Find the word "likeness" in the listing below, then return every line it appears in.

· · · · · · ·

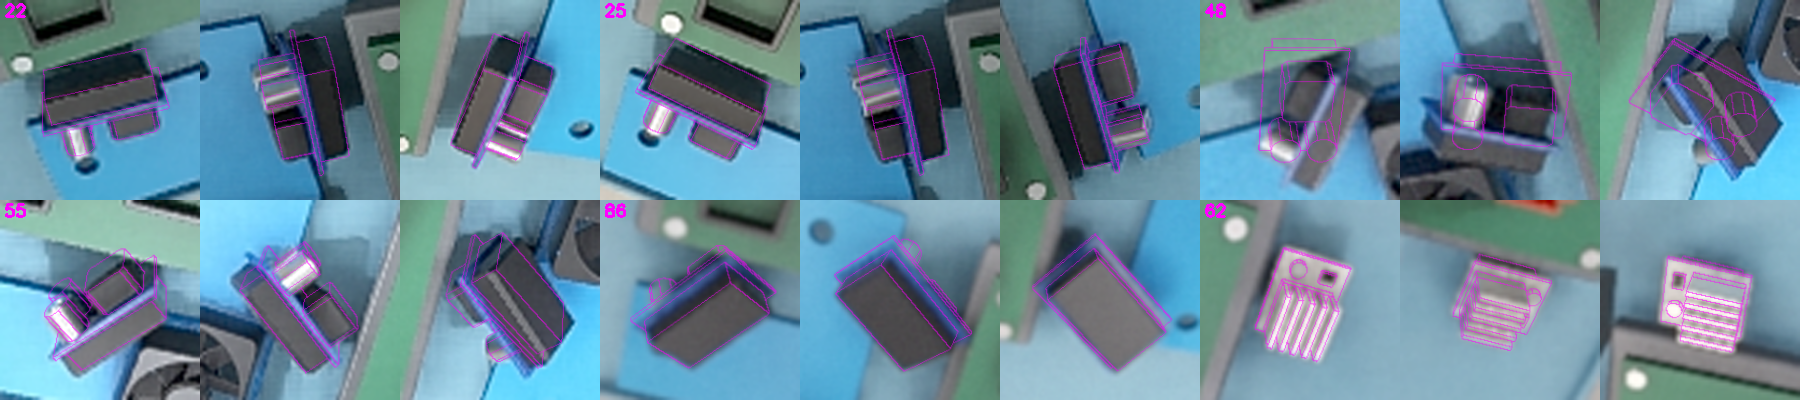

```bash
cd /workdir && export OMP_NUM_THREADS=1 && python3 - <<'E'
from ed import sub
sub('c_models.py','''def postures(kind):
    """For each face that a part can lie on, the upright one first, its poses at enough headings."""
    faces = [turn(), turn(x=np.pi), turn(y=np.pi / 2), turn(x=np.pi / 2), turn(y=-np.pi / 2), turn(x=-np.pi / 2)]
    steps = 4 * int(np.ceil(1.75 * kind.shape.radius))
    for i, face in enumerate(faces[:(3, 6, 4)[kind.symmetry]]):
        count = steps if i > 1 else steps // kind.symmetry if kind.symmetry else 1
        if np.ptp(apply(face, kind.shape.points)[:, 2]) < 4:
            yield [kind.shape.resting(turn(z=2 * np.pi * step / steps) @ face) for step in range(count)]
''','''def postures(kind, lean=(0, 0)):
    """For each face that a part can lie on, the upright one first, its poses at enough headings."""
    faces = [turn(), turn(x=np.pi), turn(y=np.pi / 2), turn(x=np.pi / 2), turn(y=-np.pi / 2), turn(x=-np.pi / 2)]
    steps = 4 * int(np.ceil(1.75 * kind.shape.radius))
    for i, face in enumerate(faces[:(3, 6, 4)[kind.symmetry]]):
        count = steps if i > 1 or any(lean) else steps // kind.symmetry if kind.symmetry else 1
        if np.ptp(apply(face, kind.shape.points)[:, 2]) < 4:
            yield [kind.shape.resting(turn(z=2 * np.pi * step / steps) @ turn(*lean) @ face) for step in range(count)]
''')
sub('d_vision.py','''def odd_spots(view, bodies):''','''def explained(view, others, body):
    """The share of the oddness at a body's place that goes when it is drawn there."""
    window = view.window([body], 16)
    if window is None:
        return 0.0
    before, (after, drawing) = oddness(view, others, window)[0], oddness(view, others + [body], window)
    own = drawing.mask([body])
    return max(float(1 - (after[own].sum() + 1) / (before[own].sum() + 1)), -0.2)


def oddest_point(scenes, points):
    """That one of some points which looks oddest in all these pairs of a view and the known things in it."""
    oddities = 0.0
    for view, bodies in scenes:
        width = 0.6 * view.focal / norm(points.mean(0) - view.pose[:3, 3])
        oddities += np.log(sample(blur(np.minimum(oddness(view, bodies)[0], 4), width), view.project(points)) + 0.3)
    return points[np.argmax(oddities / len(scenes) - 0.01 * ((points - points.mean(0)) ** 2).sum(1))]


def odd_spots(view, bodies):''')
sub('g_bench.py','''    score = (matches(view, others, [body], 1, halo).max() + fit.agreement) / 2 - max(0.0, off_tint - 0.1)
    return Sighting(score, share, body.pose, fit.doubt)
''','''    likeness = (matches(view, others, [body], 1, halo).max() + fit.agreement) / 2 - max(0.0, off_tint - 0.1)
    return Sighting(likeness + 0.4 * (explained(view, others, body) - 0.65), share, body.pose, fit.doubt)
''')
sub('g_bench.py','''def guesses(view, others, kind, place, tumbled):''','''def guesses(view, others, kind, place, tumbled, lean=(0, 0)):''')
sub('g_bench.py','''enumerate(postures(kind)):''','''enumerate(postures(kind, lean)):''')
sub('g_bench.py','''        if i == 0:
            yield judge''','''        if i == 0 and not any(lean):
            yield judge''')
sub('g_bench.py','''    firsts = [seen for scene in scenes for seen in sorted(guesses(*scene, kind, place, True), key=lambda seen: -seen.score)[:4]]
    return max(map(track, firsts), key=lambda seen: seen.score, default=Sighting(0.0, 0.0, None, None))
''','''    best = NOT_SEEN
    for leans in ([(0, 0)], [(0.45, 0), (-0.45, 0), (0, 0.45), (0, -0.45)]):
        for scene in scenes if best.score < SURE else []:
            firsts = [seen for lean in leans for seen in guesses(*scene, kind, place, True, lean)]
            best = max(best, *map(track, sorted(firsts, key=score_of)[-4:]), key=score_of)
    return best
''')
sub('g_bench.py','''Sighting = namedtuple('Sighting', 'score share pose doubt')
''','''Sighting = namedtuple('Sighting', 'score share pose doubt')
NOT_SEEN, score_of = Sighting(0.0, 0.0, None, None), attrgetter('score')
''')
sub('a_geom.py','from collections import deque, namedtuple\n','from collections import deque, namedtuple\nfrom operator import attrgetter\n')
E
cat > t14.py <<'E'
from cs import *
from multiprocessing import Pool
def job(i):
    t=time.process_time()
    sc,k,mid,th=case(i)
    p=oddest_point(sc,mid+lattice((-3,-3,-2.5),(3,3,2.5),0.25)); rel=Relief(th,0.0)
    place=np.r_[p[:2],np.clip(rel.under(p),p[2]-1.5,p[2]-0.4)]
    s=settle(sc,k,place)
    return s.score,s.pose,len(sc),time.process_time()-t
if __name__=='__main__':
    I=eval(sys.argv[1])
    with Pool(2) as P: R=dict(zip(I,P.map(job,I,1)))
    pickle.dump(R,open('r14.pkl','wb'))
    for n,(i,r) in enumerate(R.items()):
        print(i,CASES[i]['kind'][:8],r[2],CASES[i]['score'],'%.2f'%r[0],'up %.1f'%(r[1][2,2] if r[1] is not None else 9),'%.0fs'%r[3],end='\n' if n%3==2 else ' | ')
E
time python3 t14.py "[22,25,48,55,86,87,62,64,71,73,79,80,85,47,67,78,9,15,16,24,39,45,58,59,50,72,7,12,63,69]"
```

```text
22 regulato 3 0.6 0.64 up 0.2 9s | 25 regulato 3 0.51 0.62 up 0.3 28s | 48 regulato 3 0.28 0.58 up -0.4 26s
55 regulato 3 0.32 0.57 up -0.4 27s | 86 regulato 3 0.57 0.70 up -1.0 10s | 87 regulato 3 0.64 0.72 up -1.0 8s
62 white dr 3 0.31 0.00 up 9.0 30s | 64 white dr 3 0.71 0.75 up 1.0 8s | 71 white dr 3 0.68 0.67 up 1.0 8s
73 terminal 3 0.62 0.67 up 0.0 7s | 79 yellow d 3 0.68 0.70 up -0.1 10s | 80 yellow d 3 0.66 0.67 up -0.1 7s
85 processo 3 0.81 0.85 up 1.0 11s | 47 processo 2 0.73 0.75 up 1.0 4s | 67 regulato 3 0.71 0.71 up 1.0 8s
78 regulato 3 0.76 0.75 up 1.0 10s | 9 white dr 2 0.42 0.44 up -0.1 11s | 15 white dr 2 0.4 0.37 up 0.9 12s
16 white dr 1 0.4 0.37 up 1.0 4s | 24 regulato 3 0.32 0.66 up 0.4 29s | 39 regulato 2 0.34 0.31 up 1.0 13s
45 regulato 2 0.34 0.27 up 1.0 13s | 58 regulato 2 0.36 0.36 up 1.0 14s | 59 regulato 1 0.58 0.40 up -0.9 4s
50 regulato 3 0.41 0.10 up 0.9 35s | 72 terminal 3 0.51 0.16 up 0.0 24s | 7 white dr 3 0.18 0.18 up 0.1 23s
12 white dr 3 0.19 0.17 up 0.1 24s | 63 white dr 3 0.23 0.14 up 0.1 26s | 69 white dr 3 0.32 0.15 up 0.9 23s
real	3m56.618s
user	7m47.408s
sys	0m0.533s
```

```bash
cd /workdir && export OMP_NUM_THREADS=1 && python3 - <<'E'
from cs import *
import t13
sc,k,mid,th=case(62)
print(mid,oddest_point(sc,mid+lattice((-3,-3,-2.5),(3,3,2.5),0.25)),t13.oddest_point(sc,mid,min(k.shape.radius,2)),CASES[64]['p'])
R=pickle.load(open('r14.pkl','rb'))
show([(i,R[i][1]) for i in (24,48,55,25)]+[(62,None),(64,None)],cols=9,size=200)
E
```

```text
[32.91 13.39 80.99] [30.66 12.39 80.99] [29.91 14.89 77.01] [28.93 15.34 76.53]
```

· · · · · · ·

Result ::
''','''    likeness = (matches(view, others, [body], 1, halo).max() + fit.agreement) / 2 - max(0.0, off_tint - 0.1)
    return Sighting(likeness + 0.4 * (explained(view, others, body) - 0.65), share, body.pose, fit.doubt)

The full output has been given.